Wouldn't that depend some on how the paper is graded? |
Sure. But I've taken more than my share of liberal arts classes given that I'm an engineer, and when I can write a B+ paper in the four hours before it's due in one of the hardest courses in our history department, it doesn't exactly push the point that it's difficult.
As I said, I have no experience at other schools. But I have a pretty wide viewpoint of my own given the variety of majors I interact with on a regular basis.
And further points here, how do you think society would be changed if everyone who went to higher education did only an engineering course of studies? I know you don't seem to like the other areas, and think they are a waste (It's always funny to me when people enrolled in a university hop on the anti-intellectualism train), but do they at least not contribute something to society? |
And here you've put words in my mouth. Liberal arts does not cover the entire arena of education, and the single skill it teaches is "thinking analytically". Hint: everyone else has to figure out how to think analytically too.
agentwhale007 wrote:
Nearly any major can be skirted through without
application. Nearly any major can be done in a way where classes are
picked to get through easy. If you're naturally good at math, as a few
people I've known are, engineering school is a breeze. The kid I lived
with freshman year quit engineering - at a school known for its program -
because it wasn't challenging him. |
Sure, passing college is pretty easy. The difference is that liberal arts is by definition easy, so that people can "find out what they want to do in life". Last time I checked, drinking, smoking pot and chasing women is not a recognized profession. Are there engineers who do the same? Absolutely. But the amount of work in engineering is significant enough that most people do not.

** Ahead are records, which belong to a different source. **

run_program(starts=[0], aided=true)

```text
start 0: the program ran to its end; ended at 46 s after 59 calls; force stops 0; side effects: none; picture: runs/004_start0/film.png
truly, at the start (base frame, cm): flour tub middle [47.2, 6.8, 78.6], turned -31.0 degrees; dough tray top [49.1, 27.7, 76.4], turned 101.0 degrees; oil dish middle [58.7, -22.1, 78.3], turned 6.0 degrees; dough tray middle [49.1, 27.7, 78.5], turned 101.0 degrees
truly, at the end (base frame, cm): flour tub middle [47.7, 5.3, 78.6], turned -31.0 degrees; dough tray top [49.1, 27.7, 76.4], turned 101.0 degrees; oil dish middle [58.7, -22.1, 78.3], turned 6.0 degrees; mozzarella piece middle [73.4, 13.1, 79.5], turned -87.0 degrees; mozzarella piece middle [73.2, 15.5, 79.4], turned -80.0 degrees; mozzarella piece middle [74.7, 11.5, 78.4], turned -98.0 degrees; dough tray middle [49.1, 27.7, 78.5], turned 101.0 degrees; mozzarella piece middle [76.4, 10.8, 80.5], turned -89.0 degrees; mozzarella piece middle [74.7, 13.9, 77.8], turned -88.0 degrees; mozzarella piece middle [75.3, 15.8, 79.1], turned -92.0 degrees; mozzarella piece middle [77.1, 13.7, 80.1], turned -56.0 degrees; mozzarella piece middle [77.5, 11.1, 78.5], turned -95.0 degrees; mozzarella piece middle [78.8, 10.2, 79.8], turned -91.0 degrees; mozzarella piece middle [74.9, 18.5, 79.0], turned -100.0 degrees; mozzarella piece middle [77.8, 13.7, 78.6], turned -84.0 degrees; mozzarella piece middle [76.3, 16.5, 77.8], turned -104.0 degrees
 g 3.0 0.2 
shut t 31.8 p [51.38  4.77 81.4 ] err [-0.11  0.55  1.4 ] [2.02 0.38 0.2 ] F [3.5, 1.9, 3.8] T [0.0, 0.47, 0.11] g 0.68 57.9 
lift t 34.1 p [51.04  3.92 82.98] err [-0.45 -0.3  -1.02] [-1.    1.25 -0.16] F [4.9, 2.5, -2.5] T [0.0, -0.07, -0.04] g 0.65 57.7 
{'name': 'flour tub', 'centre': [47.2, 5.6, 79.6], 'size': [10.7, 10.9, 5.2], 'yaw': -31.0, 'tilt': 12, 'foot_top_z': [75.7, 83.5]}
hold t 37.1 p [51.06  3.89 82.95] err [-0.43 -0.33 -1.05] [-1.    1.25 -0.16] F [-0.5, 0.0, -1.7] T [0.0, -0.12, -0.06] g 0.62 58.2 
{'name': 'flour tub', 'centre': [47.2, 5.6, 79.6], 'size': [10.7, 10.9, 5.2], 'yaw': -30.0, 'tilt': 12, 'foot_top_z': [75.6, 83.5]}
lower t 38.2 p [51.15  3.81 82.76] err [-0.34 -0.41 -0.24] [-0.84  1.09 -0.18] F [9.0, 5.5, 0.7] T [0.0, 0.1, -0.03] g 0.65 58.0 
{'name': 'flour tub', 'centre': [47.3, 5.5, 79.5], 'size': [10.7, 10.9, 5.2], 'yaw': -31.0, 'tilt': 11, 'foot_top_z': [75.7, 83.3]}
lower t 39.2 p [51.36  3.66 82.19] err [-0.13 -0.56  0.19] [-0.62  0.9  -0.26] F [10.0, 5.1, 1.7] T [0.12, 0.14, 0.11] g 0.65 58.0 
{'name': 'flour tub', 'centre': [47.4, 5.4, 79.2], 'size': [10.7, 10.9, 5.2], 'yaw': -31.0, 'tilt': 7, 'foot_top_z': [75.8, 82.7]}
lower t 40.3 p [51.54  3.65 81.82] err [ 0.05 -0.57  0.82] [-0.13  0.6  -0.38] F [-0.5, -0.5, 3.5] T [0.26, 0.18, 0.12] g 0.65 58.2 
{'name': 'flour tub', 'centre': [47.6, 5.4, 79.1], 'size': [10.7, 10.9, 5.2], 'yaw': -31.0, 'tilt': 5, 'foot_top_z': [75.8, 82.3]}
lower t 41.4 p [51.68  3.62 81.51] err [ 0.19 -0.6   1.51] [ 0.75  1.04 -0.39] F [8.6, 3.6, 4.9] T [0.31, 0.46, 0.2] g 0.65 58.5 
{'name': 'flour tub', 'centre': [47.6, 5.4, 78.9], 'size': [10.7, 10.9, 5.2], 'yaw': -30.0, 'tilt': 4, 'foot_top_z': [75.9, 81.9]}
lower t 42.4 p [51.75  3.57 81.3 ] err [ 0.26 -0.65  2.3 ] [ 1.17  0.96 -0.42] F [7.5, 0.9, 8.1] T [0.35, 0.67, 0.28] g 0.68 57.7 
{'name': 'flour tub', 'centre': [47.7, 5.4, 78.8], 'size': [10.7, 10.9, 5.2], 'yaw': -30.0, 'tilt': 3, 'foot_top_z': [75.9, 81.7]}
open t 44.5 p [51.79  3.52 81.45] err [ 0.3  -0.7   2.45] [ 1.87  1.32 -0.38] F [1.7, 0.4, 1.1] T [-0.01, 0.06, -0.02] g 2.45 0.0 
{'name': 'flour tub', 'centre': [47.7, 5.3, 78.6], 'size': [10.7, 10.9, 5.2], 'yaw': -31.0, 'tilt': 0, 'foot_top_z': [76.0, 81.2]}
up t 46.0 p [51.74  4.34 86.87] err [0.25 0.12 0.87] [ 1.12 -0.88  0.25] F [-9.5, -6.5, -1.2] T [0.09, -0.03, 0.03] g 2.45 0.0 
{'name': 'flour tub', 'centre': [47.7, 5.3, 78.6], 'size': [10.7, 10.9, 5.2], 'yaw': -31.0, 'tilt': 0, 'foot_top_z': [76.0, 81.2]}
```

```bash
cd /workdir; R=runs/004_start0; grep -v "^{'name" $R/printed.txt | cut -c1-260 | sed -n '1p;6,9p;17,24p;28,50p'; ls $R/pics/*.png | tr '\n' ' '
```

I don't care how good you are at math, the actual work load for engineering is higher than for liberal arts. It's not a question of how smart one is (although that can come in handy), it's a question of how hard one is willing to work. I wouldn't hesitate to say I know some of the most naturally mathematically skilled college students in the country, and for some reason MIT is still hard for them. Meanwhile, my friends studying at Harvard say that the place is a breeze. Coincidence? Perhaps. But given that I come from a town with a very high degree of education, and spend a lot of time with people who are internationally recognized as having some of the best education this country has to offer, I'd say that I have a pretty good grasp of the situation.
However,
nearly any major can have people who fight hard to learn as much as they
can, to take it all in, and pick classes that they know will challenge
them and make them better educated.
There is no magical "harder" major at the undergraduate level. |
Perhaps not. But there is certainly a set of majors which are easier to skate through than others. Most of these tend to be in the liberal arts.
And
if you're going to speak on application, I've also got a friend who was
an art history major. Sounds useless, but she worked hard in her
courses, did a ton of local internships, did study-abroad trips, and now
works at a museum in Barcelona as a restoration analysts. |
As I said, my sister has been very successful with her liberal arts degree. I don't doubt that it's possible. But what I have seen is a whole lot of people wasting a lot of money and time so that they can drink four days a week.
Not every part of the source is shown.